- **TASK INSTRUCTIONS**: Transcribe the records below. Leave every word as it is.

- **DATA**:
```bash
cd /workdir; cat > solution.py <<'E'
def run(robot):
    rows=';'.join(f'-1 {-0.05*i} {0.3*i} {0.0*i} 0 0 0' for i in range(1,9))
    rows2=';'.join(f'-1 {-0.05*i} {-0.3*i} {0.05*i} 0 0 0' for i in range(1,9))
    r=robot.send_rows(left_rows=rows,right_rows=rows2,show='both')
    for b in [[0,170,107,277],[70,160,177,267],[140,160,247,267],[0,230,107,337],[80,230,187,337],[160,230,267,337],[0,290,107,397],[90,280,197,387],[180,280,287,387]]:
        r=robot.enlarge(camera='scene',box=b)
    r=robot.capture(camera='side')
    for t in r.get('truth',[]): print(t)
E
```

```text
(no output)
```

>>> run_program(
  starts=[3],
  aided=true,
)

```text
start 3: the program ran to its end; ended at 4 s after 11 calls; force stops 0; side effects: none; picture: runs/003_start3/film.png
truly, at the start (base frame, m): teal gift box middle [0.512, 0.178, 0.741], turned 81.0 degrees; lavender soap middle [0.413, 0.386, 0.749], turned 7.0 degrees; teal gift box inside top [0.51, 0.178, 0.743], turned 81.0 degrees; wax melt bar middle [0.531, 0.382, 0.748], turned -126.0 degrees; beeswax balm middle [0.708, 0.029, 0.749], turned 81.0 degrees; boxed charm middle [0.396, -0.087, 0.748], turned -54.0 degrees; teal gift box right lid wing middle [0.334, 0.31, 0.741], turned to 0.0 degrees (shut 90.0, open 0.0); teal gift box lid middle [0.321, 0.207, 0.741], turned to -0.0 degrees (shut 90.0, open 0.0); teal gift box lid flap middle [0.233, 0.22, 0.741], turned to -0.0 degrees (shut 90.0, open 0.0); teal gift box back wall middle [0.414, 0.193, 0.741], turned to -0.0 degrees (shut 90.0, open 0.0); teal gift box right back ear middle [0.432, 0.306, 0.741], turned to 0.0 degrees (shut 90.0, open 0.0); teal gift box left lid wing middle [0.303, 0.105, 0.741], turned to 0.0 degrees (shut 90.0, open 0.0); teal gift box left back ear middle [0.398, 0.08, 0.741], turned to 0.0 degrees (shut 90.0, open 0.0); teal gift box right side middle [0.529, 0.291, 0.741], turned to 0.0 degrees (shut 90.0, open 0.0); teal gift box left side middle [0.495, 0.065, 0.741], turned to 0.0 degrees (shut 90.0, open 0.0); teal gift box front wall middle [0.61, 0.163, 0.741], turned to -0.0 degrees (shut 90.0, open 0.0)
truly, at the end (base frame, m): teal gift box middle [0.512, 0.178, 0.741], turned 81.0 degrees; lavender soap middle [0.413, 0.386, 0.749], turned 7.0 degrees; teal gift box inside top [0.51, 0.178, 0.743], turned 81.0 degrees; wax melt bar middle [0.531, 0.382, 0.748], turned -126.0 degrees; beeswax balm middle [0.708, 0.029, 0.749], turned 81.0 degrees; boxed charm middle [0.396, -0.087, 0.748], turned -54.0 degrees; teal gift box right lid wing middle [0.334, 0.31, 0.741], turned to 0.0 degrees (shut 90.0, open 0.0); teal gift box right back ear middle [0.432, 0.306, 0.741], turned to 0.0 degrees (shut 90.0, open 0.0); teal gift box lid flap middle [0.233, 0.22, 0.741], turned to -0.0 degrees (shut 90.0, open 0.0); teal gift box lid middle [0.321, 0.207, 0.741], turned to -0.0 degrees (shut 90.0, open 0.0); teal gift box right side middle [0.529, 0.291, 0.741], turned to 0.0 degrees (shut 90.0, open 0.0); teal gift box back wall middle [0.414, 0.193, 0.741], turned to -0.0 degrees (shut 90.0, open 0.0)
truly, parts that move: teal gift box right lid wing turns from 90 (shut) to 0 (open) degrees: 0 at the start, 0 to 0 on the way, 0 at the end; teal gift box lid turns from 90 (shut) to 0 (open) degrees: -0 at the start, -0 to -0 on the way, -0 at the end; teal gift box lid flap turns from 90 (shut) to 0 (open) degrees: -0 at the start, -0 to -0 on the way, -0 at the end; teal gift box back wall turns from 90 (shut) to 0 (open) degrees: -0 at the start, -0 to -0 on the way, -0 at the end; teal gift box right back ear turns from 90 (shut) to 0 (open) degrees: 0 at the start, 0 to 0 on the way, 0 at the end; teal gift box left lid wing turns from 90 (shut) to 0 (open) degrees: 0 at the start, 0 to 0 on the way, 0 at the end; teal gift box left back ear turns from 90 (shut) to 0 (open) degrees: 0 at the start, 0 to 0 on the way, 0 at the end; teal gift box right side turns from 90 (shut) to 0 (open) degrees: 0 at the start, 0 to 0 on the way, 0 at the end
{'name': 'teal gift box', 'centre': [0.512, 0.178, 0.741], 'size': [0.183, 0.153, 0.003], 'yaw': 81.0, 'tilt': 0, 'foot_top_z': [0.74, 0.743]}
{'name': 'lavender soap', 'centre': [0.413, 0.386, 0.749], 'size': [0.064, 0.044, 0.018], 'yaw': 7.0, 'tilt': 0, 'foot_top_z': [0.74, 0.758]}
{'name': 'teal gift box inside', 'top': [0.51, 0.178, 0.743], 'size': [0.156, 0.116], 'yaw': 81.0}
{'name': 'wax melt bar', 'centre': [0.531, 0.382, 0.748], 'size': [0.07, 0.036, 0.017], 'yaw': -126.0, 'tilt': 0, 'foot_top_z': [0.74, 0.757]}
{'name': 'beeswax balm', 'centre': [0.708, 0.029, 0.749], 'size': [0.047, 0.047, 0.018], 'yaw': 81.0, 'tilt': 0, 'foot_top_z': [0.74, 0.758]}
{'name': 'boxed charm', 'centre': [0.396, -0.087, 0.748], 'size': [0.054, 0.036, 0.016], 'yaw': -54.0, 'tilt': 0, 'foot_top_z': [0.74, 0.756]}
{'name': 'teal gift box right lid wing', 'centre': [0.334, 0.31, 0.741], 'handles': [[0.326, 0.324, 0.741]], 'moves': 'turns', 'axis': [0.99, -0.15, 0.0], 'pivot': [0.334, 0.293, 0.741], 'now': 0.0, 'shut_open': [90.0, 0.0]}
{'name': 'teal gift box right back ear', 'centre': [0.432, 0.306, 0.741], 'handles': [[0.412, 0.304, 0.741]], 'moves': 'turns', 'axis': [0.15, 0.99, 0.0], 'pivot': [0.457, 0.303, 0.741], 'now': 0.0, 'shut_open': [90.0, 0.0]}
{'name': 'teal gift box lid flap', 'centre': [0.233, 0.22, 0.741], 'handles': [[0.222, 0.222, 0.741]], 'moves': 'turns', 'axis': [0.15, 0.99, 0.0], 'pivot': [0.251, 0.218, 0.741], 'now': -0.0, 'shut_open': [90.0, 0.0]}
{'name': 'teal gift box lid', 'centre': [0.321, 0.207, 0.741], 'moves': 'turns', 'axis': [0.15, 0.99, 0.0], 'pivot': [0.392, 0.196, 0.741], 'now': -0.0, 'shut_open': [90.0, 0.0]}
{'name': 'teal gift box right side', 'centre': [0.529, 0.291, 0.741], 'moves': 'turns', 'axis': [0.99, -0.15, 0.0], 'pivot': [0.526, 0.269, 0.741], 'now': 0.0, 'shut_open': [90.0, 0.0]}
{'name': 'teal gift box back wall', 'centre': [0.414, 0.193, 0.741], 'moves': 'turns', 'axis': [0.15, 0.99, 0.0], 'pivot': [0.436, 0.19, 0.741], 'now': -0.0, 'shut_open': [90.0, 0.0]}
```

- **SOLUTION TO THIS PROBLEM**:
```bash
cd /workdir; cat > solution.py <<'E'
def run(robot):
    rows=';'.join(f'-1 {-0.05*i} {0.3*i} {0.0*i} 0 0 0' for i in range(1,9))
    rows2=';'.join(f'-1 {-0.05*i} {-0.3*i} {0.05*i} 0 0 0' for i in range(1,9))
    r=robot.send_rows(left_rows=rows,right_rows=rows2,show='both')
    for b in [[0,170,107,277],[70,160,177,267],[140,160,247,267],[0,230,107,337],[80,230,187,337],[160,230,267,337],[0,290,107,397],[90,280,197,387],[180,280,287,387]]:
        r=robot.enlarge(camera='scene',box=b)
    r=robot.capture(camera='side')
    for t in r.get('truth',[]): print(t)
E
```

```text
(no output)
```

>>> run_program(
  starts=[3],
  aided=true,
)

```text
start 3: the program ran to its end; ended at 4 s after 11 calls; force stops 0; side effects: none; picture: runs/003_start3/film.png
truly, at the start (base frame, m): teal gift box middle [0.512, 0.178, 0.741], turned 81.0 degrees; lavender soap middle [0.413, 0.386, 0.749], turned 7.0 degrees; teal gift box inside top [0.51, 0.178, 0.743], turned 81.0 degrees; wax melt bar middle [0.531, 0.382, 0.748], turned -126.0 degrees; beeswax balm middle [0.708, 0.029, 0.749], turned 81.0 degrees; boxed charm middle [0.396, -0.087, 0.748], turned -54.0 degrees; teal gift box right lid wing middle [0.334, 0.31, 0.741], turned to 0.0 degrees (shut 90.0, open 0.0); teal gift box lid middle [0.321, 0.207, 0.741], turned to -0.0 degrees (shut 90.0, open 0.0); teal gift box lid flap middle [0.233, 0.22, 0.741], turned to -0.0 degrees (shut 90.0, open 0.0); teal gift box back wall middle [0.414, 0.193, 0.741], turned to -0.0 degrees (shut 90.0, open 0.0); teal gift box right back ear middle [0.432, 0.306, 0.741], turned to 0.0 degrees (shut 90.0, open 0.0); teal gift box left lid wing middle [0.303, 0.105, 0.741], turned to 0.0 degrees (shut 90.0, open 0.0); teal gift box left back ear middle [0.398, 0.08, 0.741], turned to 0.0 degrees (shut 90.0, open 0.0); teal gift box right side middle [0.529, 0.291, 0.741], turned to 0.0 degrees (shut 90.0, open 0.0); teal gift box left side middle [0.495, 0.065, 0.741], turned to 0.0 degrees (shut 90.0, open 0.0); teal gift box front wall middle [0.61, 0.163, 0.741], turned to -0.0 degrees (shut 90.0, open 0.0)
truly, at the end (base frame, m): teal gift box middle [0.512, 0.178, 0.741], turned 81.0 degrees; lavender soap middle [0.413, 0.386, 0.749], turned 7.0 degrees; teal gift box inside top [0.51, 0.178, 0.743], turned 81.0 degrees; wax melt bar middle [0.531, 0.382, 0.748], turned -126.0 degrees; beeswax balm middle [0.708, 0.029, 0.749], turned 81.0 degrees; boxed charm middle [0.396, -0.087, 0.748], turned -54.0 degrees; teal gift box right lid wing middle [0.334, 0.31, 0.741], turned to 0.0 degrees (shut 90.0, open 0.0); teal gift box right back ear middle [0.432, 0.306, 0.741], turned to 0.0 degrees (shut 90.0, open 0.0); teal gift box lid flap middle [0.233, 0.22, 0.741], turned to -0.0 degrees (shut 90.0, open 0.0); teal gift box lid middle [0.321, 0.207, 0.741], turned to -0.0 degrees (shut 90.0, open 0.0); teal gift box right side middle [0.529, 0.291, 0.741], turned to 0.0 degrees (shut 90.0, open 0.0); teal gift box back wall middle [0.414, 0.193, 0.741], turned to -0.0 degrees (shut 90.0, open 0.0)
truly, parts that move: teal gift box right lid wing turns from 90 (shut) to 0 (open) degrees: 0 at the start, 0 to 0 on the way, 0 at the end; teal gift box lid turns from 90 (shut) to 0 (open) degrees: -0 at the start, -0 to -0 on the way, -0 at the end; teal gift box lid flap turns from 90 (shut) to 0 (open) degrees: -0 at the start, -0 to -0 on the way, -0 at the end; teal gift box back wall turns from 90 (shut) to 0 (open) degrees: -0 at the start, -0 to -0 on the way, -0 at the end; teal gift box right back ear turns from 90 (shut) to 0 (open) degrees: 0 at the start, 0 to 0 on the way, 0 at the end; teal gift box left lid wing turns from 90 (shut) to 0 (open) degrees: 0 at the start, 0 to 0 on the way, 0 at the end; teal gift box left back ear turns from 90 (shut) to 0 (open) degrees: 0 at the start, 0 to 0 on the way, 0 at the end; teal gift box right side turns from 90 (shut) to 0 (open) degrees: 0 at the start, 0 to 0 on the way, 0 at the end
{'name': 'teal gift box', 'centre': [0.512, 0.178, 0.741], 'size': [0.183, 0.153, 0.003], 'yaw': 81.0, 'tilt': 0, 'foot_top_z': [0.74, 0.743]}
{'name': 'lavender soap', 'centre': [0.413, 0.386, 0.749], 'size': [0.064, 0.044, 0.018], 'yaw': 7.0, 'tilt': 0, 'foot_top_z': [0.74, 0.758]}
{'name': 'teal gift box inside', 'top': [0.51, 0.178, 0.743], 'size': [0.156, 0.116], 'yaw': 81.0}
{'name': 'wax melt bar', 'centre': [0.531, 0.382, 0.748], 'size': [0.07, 0.036, 0.017], 'yaw': -126.0, 'tilt': 0, 'foot_top_z': [0.74, 0.757]}
{'name': 'beeswax balm', 'centre': [0.708, 0.029, 0.749], 'size': [0.047, 0.047, 0.018], 'yaw': 81.0, 'tilt': 0, 'foot_top_z': [0.74, 0.758]}
{'name': 'boxed charm', 'centre': [0.396, -0.087, 0.748], 'size': [0.054, 0.036, 0.016], 'yaw': -54.0, 'tilt': 0, 'foot_top_z': [0.74, 0.756]}
{'name': 'teal gift box right lid wing', 'centre': [0.334, 0.31, 0.741], 'handles': [[0.326, 0.324, 0.741]], 'moves': 'turns', 'axis': [0.99, -0.15, 0.0], 'pivot': [0.334, 0.293, 0.741], 'now': 0.0, 'shut_open': [90.0, 0.0]}
{'name': 'teal gift box right back ear', 'centre': [0.432, 0.306, 0.741], 'handles': [[0.412, 0.304, 0.741]], 'moves': 'turns', 'axis': [0.15, 0.99, 0.0], 'pivot': [0.457, 0.303, 0.741], 'now': 0.0, 'shut_open': [90.0, 0.0]}
{'name': 'teal gift box lid flap', 'centre': [0.233, 0.22, 0.741], 'handles': [[0.222, 0.222, 0.741]], 'moves': 'turns', 'axis': [0.15, 0.99, 0.0], 'pivot': [0.251, 0.218, 0.741], 'now': -0.0, 'shut_open': [90.0, 0.0]}
{'name': 'teal gift box lid', 'centre': [0.321, 0.207, 0.741], 'moves': 'turns', 'axis': [0.15, 0.99, 0.0], 'pivot': [0.392, 0.196, 0.741], 'now': -0.0, 'shut_open': [90.0, 0.0]}
{'name': 'teal gift box right side', 'centre': [0.529, 0.291, 0.741], 'moves': 'turns', 'axis': [0.99, -0.15, 0.0], 'pivot': [0.526, 0.269, 0.741], 'now': 0.0, 'shut_open': [90.0, 0.0]}
{'name': 'teal gift box back wall', 'centre': [0.414, 0.193, 0.741], 'moves': 'turns', 'axis': [0.15, 0.99, 0.0], 'pivot': [0.436, 0.19, 0.741], 'now': -0.0, 'shut_open': [90.0, 0.0]}
```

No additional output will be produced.